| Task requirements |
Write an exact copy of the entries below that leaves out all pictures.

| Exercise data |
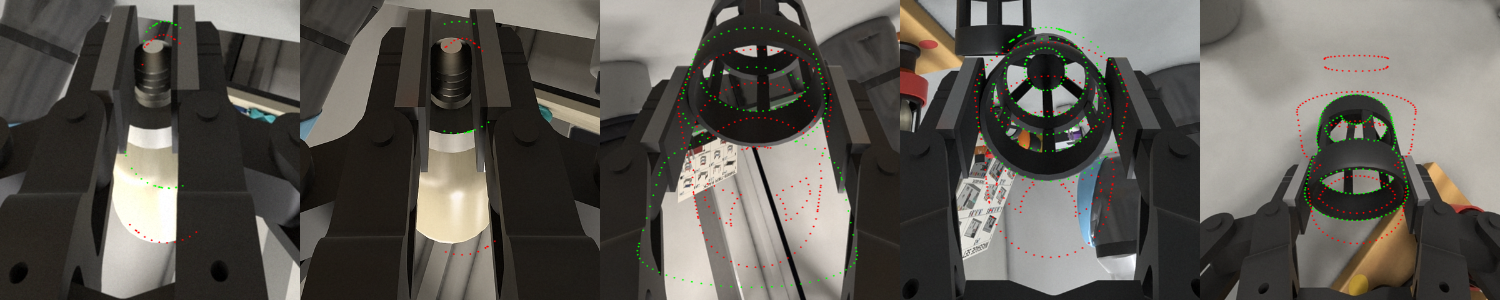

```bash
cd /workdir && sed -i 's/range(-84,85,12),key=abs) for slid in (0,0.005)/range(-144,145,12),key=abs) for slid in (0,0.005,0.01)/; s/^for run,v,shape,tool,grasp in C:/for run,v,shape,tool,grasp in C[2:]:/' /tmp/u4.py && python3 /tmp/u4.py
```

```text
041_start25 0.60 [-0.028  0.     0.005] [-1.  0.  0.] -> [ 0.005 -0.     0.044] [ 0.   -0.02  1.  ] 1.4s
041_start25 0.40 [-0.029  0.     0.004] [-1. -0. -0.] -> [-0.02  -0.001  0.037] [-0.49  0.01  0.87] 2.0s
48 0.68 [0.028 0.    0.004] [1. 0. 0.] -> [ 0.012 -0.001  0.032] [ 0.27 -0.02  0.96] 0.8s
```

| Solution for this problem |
```bash
cd /workdir && sed -i 's/range(-84,85,12),key=abs) for slid in (0,0.005)/range(-144,145,12),key=abs) for slid in (0,0.005,0.01)/; s/^for run,v,shape,tool,grasp in C:/for run,v,shape,tool,grasp in C[2:]:/' /tmp/u4.py && python3 /tmp/u4.py
```

```text
041_start25 0.60 [-0.028  0.     0.005] [-1.  0.  0.] -> [ 0.005 -0.     0.044] [ 0.   -0.02  1.  ] 1.4s
041_start25 0.40 [-0.029  0.     0.004] [-1. -0. -0.] -> [-0.02  -0.001  0.037] [-0.49  0.01  0.87] 2.0s
48 0.68 [0.028 0.    0.004] [1. 0. 0.] -> [ 0.012 -0.001  0.032] [ 0.27 -0.02  0.96] 0.8s
```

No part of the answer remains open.